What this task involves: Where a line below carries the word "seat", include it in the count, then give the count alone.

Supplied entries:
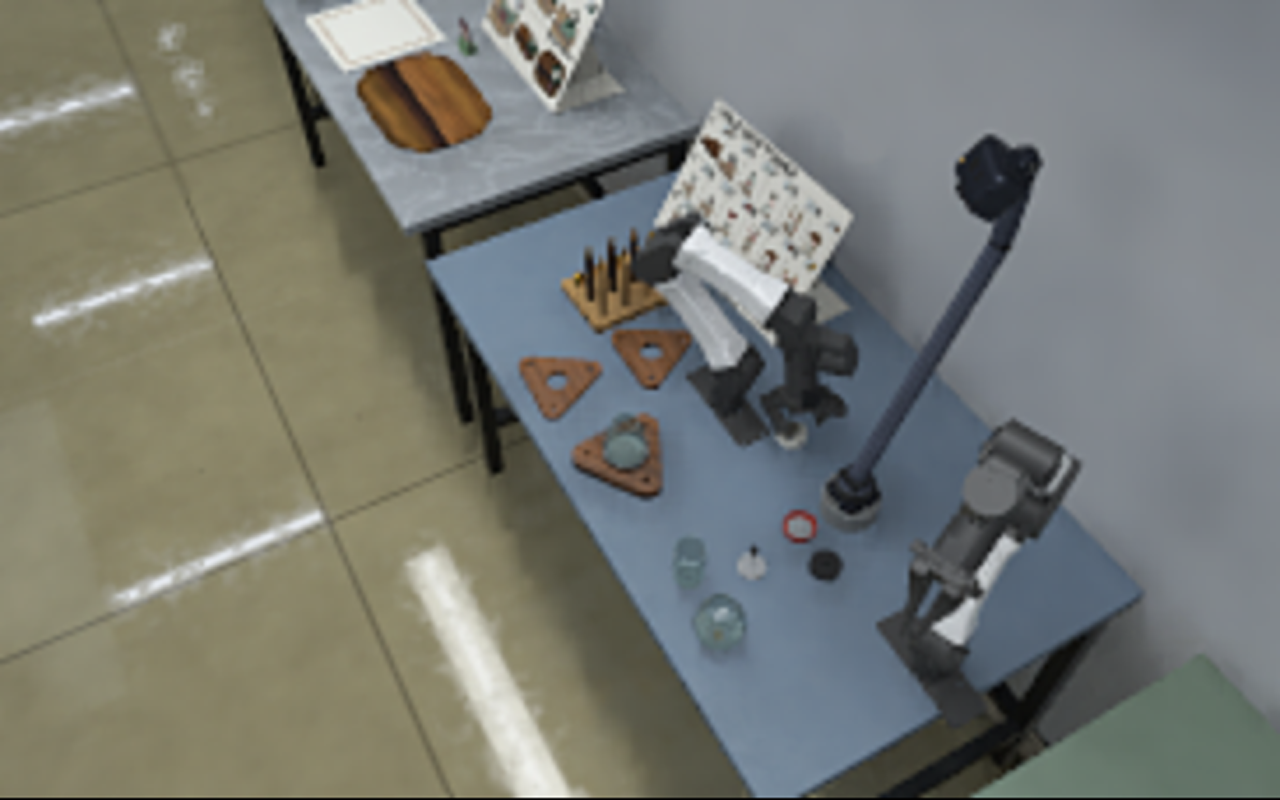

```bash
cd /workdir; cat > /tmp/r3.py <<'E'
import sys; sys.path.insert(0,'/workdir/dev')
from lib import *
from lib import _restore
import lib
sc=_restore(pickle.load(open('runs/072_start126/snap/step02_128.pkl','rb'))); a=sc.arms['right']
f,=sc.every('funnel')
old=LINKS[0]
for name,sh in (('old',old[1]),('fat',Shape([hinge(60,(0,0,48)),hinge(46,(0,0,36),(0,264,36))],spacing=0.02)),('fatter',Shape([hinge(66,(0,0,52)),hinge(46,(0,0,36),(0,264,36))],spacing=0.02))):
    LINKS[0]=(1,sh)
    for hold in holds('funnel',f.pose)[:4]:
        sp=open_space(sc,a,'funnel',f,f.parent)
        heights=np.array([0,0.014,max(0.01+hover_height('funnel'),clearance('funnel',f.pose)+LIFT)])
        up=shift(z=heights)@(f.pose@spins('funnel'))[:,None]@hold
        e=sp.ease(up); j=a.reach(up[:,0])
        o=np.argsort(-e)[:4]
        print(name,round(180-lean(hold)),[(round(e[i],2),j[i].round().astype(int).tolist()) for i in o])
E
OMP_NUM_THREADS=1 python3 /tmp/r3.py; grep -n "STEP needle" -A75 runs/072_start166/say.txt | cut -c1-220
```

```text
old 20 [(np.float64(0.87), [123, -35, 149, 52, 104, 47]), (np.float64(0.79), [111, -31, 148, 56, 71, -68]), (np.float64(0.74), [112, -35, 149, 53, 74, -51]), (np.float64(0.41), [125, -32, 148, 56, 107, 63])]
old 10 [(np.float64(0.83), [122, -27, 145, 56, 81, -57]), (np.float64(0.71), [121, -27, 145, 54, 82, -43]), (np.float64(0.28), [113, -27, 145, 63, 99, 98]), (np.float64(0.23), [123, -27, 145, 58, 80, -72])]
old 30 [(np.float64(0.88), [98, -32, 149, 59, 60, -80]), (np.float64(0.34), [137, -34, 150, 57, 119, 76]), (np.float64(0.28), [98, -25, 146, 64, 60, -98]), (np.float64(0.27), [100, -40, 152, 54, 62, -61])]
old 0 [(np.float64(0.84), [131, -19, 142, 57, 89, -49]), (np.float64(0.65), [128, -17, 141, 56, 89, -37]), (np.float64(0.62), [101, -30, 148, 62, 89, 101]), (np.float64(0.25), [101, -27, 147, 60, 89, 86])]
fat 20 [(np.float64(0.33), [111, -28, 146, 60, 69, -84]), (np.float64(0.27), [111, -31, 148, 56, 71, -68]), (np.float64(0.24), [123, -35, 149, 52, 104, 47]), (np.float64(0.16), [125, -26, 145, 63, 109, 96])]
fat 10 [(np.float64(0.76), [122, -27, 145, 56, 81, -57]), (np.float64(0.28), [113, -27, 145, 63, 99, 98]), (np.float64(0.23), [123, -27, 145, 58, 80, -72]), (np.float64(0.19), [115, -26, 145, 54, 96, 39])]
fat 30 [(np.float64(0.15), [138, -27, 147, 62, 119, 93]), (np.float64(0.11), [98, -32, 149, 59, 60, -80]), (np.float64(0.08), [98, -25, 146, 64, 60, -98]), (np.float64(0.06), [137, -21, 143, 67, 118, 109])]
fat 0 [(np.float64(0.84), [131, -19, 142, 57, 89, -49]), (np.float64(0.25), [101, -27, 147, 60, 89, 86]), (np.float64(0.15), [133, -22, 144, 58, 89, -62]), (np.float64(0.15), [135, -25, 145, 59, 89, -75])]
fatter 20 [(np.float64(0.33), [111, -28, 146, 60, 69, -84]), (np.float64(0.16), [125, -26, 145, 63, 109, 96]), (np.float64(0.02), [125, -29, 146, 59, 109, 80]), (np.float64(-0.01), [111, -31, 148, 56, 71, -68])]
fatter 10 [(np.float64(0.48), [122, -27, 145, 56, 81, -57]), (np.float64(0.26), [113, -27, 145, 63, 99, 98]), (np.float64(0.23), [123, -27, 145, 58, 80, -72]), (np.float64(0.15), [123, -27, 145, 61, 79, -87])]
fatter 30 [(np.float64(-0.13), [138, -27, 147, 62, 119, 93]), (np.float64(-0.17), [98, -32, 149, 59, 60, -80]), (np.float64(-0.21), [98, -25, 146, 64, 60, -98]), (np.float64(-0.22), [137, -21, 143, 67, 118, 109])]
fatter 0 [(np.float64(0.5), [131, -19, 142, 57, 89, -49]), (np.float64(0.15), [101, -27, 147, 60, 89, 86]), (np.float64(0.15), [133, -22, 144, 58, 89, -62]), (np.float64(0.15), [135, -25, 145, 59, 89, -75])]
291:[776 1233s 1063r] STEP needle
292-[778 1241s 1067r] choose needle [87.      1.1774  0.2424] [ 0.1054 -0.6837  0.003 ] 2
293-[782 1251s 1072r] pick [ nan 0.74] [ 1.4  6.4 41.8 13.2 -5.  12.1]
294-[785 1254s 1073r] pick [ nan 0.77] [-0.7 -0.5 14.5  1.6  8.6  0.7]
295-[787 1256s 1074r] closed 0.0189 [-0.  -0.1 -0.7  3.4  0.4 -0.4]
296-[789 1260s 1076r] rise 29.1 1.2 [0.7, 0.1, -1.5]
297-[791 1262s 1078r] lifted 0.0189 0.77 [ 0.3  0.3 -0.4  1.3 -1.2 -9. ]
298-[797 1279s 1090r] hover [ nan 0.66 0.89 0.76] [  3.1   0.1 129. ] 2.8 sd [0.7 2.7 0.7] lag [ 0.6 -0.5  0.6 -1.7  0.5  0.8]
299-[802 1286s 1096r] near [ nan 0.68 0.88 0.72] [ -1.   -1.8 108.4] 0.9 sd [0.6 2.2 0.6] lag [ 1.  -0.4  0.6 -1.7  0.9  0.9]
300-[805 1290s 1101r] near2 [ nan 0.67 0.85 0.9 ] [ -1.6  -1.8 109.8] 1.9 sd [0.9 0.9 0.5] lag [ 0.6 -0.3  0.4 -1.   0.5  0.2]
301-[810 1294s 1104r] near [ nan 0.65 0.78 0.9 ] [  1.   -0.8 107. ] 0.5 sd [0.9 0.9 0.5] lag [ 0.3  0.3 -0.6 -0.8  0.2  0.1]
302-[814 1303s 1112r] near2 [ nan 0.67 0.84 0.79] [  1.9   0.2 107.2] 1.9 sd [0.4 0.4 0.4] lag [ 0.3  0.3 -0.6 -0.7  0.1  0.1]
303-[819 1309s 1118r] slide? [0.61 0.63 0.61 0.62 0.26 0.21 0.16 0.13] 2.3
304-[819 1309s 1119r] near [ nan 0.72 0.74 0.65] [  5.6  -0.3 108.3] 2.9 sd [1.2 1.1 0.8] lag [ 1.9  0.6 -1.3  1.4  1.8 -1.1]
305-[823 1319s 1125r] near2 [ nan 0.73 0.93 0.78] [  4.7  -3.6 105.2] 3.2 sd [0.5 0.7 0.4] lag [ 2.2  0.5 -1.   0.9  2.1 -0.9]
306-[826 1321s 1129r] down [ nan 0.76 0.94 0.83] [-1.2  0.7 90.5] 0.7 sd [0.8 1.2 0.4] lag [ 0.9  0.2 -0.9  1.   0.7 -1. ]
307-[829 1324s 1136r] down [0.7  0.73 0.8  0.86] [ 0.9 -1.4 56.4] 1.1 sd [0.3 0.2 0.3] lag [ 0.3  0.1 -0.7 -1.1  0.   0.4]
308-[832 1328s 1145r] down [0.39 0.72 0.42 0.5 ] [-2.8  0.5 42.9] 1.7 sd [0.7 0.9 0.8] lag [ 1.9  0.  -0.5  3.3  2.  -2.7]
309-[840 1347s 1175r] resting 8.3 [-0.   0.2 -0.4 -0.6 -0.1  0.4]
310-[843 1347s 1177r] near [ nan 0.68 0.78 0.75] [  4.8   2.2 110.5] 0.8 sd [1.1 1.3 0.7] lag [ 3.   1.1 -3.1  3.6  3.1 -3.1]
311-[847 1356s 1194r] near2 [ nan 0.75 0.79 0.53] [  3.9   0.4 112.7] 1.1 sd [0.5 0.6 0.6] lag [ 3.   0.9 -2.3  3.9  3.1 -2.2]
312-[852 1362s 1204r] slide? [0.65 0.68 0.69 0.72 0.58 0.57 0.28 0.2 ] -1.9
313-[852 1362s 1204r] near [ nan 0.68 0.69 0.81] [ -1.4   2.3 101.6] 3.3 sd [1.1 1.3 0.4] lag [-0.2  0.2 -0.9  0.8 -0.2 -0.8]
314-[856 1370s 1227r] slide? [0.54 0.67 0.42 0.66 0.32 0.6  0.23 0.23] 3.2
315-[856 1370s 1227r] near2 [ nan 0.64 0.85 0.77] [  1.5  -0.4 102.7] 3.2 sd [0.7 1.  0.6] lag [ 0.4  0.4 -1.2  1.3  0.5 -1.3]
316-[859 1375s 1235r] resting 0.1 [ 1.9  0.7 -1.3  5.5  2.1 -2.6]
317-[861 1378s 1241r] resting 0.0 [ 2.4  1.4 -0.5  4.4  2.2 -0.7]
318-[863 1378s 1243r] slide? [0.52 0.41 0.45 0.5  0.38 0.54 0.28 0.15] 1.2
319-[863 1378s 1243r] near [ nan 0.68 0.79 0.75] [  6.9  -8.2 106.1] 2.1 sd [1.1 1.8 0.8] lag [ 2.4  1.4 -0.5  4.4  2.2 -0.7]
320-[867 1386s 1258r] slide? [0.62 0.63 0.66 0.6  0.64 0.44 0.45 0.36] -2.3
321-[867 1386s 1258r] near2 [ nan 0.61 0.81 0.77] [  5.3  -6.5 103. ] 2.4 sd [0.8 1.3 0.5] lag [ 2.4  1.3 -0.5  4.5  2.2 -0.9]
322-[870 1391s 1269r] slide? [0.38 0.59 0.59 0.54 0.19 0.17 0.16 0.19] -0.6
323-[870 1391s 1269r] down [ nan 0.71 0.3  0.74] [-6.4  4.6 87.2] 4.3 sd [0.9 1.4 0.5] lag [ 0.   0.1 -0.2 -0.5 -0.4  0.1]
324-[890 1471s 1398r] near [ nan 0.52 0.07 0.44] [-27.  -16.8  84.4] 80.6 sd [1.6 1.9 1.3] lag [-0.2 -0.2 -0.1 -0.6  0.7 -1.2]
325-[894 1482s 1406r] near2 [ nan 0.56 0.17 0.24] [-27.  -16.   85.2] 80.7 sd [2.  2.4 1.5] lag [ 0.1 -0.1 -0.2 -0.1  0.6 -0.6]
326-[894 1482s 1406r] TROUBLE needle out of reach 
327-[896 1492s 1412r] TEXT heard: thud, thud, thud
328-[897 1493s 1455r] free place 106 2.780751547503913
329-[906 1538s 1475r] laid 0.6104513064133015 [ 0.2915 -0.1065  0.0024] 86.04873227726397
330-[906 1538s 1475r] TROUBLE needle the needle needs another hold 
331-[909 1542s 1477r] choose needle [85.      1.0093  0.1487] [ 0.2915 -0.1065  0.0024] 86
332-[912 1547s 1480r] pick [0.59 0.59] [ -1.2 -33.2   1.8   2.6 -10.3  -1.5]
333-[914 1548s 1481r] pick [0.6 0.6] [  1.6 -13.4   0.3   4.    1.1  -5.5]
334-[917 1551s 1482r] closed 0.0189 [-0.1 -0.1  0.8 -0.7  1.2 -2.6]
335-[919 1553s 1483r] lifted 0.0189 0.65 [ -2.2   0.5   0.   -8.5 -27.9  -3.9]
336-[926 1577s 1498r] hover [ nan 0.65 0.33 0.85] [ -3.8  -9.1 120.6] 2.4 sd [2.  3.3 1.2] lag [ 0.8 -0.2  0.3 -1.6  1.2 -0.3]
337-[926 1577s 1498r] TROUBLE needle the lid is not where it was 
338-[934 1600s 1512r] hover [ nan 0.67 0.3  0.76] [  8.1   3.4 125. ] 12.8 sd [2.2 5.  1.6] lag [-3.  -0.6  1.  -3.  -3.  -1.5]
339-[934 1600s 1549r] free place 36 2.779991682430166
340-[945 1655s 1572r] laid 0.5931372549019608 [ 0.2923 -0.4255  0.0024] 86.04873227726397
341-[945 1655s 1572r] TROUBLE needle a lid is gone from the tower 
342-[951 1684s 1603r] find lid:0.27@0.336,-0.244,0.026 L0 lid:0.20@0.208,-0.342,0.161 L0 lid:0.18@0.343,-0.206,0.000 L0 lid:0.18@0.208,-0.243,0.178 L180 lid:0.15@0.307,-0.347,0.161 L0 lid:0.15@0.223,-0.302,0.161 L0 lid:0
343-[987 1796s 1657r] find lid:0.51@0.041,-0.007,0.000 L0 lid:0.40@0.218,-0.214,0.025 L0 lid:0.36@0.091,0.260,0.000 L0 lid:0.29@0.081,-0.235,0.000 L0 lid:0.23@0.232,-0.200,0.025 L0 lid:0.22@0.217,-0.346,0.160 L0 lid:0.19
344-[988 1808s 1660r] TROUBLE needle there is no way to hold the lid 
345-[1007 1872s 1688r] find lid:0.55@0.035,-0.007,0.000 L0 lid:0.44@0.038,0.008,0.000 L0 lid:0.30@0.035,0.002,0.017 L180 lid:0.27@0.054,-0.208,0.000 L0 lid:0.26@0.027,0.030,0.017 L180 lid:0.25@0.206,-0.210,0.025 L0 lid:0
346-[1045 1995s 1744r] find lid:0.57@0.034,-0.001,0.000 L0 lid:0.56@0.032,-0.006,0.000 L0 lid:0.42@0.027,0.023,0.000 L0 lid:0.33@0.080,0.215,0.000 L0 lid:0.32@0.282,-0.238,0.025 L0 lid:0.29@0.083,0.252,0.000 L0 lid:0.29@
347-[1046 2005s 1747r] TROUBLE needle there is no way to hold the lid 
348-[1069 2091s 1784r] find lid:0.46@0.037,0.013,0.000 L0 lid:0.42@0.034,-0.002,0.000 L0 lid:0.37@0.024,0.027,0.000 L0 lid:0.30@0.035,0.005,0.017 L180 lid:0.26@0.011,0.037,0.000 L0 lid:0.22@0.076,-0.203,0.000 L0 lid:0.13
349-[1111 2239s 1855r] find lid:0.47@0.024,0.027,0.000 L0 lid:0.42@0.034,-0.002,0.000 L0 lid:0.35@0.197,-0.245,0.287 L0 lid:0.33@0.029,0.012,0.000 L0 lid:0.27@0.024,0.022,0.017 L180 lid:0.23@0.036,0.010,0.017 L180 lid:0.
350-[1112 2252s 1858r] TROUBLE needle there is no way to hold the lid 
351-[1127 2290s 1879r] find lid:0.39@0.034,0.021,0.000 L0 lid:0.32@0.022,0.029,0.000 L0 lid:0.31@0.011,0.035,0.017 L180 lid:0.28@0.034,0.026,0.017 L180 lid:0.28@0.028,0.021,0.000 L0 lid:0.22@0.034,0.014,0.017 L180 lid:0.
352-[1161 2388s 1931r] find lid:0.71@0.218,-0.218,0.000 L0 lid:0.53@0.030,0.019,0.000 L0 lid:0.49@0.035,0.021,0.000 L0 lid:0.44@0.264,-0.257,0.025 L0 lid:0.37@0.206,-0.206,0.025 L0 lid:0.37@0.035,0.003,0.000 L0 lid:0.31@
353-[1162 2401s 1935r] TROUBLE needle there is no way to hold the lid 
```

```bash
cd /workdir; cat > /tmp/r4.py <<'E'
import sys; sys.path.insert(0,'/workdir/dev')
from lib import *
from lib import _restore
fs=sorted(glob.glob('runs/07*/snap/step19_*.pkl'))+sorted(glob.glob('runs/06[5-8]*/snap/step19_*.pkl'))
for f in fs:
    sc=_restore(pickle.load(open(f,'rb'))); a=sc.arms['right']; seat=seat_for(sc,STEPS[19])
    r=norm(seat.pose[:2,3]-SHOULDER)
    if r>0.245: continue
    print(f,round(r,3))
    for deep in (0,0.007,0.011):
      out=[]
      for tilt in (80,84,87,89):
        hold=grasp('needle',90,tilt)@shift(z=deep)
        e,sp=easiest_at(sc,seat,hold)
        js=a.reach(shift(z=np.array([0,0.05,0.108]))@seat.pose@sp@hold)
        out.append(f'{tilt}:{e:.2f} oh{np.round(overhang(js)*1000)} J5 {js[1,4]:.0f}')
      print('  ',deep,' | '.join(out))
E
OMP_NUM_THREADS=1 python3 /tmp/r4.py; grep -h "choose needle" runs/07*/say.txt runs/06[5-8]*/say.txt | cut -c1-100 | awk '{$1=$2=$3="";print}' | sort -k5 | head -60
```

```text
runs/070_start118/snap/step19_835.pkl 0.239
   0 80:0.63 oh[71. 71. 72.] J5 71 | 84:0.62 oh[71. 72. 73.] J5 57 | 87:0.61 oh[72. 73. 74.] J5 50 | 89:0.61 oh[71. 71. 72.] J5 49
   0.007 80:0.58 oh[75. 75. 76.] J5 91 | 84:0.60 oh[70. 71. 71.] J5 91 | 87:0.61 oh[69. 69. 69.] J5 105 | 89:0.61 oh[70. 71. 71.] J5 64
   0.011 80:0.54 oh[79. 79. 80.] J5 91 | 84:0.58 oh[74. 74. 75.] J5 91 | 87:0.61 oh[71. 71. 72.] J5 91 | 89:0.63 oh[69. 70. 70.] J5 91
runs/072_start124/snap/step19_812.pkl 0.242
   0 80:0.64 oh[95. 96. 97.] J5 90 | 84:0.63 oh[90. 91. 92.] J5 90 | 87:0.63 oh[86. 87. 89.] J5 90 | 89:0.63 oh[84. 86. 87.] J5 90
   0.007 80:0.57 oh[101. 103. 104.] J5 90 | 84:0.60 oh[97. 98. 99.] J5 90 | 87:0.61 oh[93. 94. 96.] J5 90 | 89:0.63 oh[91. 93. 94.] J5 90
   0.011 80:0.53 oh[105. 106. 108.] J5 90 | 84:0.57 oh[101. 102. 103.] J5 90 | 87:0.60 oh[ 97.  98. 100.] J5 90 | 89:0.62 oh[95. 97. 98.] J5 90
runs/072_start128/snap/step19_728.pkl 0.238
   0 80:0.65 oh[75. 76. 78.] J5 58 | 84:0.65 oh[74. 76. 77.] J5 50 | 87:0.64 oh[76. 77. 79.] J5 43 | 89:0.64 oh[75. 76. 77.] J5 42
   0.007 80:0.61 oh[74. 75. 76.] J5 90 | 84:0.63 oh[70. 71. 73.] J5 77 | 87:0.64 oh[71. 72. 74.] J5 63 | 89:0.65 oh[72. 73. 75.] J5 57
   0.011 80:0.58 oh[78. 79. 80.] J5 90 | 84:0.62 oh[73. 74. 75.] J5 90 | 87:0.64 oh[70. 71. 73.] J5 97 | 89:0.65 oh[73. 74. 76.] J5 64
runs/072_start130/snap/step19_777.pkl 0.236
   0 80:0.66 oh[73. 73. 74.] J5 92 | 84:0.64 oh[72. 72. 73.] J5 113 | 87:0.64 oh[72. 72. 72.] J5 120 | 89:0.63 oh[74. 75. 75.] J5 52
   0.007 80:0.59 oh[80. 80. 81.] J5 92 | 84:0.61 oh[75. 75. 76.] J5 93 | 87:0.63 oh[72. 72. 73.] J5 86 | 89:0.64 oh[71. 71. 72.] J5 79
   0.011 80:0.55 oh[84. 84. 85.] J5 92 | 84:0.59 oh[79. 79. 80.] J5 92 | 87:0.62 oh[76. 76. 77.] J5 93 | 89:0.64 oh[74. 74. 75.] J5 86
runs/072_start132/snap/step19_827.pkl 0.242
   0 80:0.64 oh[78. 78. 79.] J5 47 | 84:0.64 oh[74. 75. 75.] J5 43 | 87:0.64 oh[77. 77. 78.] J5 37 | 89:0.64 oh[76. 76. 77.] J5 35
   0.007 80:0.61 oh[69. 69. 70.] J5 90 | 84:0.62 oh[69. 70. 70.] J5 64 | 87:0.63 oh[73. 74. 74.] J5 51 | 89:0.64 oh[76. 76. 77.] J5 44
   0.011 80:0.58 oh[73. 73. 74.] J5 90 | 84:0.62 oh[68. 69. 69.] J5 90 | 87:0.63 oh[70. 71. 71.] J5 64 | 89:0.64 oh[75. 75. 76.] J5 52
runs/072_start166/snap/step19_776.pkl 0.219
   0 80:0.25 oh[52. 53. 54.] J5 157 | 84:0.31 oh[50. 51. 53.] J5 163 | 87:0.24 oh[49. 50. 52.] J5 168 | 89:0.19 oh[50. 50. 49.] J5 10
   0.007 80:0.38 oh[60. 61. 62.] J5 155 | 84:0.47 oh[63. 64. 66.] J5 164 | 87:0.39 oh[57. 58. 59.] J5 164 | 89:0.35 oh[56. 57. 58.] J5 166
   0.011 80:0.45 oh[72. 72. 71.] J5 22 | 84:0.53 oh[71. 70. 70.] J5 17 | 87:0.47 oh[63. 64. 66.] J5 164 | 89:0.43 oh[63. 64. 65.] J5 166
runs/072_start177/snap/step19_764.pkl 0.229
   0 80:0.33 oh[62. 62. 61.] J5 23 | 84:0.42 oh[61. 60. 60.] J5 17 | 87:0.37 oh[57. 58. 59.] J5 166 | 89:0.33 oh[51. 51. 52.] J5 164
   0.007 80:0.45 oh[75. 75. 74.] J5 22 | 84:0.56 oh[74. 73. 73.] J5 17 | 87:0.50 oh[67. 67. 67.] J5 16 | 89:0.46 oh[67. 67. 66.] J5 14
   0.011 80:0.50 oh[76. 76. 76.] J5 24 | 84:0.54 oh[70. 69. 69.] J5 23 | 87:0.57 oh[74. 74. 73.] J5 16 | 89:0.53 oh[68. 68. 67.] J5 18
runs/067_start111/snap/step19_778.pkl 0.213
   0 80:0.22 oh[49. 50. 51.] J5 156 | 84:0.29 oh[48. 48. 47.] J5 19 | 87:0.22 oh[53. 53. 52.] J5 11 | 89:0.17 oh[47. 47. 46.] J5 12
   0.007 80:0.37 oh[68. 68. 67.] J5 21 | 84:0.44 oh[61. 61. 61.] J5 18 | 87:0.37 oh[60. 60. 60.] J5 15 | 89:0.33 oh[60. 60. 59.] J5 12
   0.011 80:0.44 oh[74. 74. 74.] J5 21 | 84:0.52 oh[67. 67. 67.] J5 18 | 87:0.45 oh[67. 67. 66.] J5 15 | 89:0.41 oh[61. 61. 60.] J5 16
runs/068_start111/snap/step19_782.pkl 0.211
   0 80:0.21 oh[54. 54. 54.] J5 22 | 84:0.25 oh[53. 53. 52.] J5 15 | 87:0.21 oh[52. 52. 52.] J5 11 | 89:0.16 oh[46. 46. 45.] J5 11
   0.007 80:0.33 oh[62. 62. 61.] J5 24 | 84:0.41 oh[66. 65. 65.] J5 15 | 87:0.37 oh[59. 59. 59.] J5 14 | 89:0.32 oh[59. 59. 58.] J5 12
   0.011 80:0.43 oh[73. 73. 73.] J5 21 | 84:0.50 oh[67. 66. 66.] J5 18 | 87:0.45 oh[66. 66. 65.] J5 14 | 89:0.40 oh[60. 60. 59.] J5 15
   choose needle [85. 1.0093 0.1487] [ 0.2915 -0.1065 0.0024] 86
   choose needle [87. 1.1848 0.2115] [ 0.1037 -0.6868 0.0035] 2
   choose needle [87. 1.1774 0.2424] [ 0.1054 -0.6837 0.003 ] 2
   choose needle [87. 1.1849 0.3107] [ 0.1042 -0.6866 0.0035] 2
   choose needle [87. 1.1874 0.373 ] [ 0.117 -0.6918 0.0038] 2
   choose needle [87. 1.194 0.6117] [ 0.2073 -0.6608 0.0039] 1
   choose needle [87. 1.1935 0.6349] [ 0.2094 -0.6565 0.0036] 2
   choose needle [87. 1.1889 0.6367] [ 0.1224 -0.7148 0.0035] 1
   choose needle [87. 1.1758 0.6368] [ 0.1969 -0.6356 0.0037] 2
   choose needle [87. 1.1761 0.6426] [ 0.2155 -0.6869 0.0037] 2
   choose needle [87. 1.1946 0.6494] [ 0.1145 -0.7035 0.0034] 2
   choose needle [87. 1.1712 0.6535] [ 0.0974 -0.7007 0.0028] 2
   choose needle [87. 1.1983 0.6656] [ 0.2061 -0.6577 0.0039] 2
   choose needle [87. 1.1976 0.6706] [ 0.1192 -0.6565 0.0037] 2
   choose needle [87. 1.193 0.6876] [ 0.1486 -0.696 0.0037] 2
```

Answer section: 4